A blind BBC reporter chased and caught a mugger who stole his mobile phone, jumping on the “gentleman” and calling 999.
Tweeting a picture of an injured leg, Sean Dilley said the handset was “snatched” from him by a man on a bike.
He “gave immediate chase”, adding: “I took a running jump and dived on the thief and knocked him off his bike and onto the floor.”
Once he had caught the suspect, he placed his “body weight across his legs and his wrists”.
Explaining that he “knows the legals”, he “used reasonable force to detain (the suspect) under S3 criminal law act, 1967”.
He recovered his phone, “advised” the thief he had been detained and called the police, letting go of the suspect after a few minutes, but only when others had arrived to help.
He hopes the “gentleman” will “reconsider his career choices”, noting that he targeted the “wrong blind person” on the “wrong day”.

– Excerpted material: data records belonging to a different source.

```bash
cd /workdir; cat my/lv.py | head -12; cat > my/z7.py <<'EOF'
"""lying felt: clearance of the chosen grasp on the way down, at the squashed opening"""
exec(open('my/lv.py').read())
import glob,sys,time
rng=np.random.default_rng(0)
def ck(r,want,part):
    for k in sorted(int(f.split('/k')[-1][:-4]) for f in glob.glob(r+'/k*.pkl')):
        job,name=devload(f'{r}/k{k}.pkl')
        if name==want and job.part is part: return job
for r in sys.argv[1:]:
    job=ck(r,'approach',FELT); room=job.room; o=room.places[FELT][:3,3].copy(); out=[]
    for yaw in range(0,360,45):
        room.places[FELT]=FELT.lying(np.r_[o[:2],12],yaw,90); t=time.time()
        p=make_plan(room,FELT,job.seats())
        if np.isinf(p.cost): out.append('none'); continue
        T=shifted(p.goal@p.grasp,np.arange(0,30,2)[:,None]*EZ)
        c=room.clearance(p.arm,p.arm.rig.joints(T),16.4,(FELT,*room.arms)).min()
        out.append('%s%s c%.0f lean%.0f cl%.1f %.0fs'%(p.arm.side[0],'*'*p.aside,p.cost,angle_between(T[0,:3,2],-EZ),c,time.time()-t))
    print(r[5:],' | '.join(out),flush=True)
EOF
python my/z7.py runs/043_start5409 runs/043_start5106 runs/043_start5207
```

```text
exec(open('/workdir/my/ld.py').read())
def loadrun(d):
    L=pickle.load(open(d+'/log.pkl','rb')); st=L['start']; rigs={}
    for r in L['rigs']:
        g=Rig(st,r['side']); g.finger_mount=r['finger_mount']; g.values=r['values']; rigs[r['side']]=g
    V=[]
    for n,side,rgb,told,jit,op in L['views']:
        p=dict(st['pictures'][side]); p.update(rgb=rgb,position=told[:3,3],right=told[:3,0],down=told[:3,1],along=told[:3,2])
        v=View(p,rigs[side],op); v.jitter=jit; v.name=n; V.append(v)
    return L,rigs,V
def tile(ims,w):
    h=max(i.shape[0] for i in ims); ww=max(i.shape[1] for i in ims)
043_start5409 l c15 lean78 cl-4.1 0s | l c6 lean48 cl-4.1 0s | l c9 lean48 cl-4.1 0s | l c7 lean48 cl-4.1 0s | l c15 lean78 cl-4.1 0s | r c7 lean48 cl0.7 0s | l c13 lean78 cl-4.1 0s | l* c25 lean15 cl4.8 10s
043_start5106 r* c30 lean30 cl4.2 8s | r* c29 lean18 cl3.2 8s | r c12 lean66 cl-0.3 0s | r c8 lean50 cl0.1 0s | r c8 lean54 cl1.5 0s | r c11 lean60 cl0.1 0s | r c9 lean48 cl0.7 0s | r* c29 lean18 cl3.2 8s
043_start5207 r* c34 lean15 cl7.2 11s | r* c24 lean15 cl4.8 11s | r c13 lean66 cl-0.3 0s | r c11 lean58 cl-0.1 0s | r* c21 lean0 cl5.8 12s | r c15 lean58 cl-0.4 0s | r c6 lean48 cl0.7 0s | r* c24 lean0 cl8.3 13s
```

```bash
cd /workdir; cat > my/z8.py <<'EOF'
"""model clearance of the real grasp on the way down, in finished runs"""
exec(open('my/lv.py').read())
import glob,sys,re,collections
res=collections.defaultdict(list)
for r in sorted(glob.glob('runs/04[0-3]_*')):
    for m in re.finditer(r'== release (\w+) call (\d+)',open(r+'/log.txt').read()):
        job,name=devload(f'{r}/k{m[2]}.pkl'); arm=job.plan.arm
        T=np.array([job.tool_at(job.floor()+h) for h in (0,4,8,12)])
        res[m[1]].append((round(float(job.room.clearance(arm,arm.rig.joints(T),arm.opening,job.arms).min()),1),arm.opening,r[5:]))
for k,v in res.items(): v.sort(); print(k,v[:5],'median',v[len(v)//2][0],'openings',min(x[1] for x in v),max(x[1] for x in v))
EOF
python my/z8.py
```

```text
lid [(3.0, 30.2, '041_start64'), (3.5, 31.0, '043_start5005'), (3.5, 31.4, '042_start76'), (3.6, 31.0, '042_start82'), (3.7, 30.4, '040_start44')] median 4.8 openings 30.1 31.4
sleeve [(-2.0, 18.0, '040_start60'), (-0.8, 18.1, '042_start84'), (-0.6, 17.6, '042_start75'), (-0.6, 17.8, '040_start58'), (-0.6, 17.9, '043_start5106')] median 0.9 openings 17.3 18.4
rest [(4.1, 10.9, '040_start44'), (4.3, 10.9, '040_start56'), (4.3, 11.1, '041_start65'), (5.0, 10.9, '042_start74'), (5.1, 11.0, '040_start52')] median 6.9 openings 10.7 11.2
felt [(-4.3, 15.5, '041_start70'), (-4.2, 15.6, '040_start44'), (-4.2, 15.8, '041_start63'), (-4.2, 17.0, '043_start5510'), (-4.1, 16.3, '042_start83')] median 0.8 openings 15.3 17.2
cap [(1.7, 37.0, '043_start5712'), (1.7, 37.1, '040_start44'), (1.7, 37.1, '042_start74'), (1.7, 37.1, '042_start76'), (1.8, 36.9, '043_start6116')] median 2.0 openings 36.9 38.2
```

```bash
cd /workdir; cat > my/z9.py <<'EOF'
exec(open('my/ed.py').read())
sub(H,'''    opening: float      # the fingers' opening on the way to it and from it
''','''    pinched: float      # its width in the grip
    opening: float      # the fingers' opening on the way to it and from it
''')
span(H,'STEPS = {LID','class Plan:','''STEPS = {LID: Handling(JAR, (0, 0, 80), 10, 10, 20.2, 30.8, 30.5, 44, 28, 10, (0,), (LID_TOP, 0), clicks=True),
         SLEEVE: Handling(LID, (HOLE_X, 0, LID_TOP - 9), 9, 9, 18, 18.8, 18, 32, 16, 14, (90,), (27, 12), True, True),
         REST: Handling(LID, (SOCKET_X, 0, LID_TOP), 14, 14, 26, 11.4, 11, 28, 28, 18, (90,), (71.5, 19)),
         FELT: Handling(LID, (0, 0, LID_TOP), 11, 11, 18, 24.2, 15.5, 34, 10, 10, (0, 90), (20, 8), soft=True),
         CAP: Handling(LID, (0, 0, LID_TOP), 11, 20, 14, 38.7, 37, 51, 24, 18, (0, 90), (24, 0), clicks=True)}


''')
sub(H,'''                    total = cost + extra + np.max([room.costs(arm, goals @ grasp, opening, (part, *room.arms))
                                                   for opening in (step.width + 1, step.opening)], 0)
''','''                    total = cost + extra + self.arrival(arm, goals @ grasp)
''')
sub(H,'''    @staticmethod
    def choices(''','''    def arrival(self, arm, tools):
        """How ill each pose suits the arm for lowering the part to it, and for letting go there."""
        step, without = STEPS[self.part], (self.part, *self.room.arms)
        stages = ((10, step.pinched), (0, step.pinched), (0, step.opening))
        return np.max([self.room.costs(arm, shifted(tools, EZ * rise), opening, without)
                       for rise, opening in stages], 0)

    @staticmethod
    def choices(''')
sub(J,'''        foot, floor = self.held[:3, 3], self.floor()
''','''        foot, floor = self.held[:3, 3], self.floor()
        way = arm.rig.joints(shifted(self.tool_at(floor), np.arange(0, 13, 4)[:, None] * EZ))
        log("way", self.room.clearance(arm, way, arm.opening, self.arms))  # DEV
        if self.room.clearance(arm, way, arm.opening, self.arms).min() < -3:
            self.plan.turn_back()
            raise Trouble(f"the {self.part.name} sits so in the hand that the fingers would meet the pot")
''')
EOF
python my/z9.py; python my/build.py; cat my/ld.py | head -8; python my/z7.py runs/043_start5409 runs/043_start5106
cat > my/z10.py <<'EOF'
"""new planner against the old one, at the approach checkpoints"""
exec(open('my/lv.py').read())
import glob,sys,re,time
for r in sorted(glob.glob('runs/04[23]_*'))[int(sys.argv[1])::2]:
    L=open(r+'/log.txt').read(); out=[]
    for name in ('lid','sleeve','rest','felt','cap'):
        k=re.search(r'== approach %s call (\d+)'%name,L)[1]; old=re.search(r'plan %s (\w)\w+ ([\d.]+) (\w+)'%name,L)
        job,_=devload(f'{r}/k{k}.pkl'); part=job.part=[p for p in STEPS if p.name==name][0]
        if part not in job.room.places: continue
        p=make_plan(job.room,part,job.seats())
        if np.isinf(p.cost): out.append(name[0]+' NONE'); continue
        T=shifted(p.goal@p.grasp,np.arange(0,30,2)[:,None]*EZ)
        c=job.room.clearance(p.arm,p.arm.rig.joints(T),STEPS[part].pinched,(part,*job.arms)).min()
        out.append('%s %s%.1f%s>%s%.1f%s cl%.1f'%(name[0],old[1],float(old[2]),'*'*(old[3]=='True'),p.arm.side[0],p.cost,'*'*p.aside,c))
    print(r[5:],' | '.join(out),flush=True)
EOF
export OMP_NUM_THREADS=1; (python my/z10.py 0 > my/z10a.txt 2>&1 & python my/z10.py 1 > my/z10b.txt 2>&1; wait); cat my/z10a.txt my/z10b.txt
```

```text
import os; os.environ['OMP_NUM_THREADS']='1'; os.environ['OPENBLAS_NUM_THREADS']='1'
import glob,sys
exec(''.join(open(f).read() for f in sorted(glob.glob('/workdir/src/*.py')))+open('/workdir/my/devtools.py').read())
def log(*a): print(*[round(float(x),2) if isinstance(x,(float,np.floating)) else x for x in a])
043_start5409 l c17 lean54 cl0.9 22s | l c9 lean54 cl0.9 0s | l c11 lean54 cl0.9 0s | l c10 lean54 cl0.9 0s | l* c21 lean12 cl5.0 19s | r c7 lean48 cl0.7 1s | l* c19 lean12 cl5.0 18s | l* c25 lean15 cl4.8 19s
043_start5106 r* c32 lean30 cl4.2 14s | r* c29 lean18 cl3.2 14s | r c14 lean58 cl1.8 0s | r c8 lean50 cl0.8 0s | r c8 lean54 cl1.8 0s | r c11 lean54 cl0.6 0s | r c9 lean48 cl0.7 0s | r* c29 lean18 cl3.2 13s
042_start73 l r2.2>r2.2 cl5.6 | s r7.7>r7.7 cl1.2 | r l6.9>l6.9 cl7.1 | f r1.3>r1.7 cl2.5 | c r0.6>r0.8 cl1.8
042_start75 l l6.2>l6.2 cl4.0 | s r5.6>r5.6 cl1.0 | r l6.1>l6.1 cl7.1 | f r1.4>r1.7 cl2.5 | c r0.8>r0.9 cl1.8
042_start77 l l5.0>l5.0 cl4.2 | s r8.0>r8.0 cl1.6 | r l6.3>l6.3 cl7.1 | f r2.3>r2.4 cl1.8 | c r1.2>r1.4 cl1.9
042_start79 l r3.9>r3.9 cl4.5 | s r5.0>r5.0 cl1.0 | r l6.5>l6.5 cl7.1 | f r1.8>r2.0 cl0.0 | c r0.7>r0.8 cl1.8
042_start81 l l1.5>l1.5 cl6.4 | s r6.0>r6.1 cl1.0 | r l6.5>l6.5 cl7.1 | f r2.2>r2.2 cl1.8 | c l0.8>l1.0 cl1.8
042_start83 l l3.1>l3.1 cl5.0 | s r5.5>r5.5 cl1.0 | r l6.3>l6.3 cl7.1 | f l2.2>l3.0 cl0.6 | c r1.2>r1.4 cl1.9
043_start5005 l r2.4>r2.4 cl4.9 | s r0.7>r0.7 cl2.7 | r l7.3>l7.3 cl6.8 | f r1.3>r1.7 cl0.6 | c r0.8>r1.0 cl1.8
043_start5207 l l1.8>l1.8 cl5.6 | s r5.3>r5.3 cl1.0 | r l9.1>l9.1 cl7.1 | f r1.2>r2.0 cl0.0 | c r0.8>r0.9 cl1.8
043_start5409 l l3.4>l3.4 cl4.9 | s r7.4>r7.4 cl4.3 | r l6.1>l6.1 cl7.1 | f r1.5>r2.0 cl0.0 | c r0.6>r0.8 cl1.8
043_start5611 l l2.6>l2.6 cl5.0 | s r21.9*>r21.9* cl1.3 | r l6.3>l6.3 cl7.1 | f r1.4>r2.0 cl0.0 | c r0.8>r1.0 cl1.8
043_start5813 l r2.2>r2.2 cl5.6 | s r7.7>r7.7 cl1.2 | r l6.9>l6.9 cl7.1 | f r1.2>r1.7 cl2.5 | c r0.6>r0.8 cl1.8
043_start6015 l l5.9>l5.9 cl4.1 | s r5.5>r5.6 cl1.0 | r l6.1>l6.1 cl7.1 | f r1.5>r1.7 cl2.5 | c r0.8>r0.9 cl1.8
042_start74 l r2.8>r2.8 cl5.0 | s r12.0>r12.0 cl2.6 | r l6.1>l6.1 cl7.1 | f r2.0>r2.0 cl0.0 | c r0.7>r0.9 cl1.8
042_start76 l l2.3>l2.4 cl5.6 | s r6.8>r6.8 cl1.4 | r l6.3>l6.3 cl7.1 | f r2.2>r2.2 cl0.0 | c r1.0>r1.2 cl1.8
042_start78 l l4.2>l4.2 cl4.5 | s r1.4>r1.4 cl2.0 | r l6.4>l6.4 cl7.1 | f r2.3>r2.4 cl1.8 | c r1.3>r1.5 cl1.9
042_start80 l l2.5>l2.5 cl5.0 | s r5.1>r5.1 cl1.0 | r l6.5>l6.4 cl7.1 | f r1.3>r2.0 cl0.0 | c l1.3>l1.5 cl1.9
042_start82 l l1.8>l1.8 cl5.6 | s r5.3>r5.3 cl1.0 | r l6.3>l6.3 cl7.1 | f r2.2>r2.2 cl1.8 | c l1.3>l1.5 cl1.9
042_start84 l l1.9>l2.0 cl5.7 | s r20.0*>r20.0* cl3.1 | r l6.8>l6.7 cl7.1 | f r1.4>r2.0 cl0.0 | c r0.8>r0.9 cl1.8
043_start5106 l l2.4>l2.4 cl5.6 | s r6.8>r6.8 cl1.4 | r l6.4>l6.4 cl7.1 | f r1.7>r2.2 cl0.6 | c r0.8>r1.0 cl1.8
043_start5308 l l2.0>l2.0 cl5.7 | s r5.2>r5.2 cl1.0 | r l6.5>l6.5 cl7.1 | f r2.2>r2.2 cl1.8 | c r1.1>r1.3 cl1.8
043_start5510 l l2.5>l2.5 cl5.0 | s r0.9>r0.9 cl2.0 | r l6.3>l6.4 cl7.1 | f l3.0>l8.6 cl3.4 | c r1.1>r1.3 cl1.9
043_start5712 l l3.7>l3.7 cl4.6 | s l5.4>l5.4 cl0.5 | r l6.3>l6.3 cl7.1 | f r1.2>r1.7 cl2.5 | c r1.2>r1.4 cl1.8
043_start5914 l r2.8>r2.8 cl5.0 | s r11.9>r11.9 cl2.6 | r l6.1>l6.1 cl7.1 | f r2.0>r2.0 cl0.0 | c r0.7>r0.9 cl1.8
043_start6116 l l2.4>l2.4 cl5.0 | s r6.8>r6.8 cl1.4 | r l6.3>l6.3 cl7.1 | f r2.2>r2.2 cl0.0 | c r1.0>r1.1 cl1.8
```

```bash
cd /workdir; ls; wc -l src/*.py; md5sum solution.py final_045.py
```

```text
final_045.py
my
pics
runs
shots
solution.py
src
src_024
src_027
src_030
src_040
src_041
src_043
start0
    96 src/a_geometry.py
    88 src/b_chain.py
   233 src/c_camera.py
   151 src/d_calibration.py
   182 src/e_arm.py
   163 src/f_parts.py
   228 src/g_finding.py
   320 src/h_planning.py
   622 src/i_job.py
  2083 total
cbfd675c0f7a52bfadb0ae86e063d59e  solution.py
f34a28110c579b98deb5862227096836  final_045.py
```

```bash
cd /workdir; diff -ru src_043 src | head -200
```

Dilley suspects he was targeted because he is blind, has been left with “quite a few cuts and bruises”, and is “quite sore”.
While admitting that what he did was risky, he said he’d worked very hard to pay for his iPhone 14 pro and thinks the “gentleman had the shock of his life”.
He added, however: “The best advice is that no property is worth risking your life for. That’s what I did today and I’m stupid. Just instinctive I think.”
It reportedly happened while he was getting a coffee during a night shift at the BBC in central London.
Three police officers are said to have walked him back to the newsroom.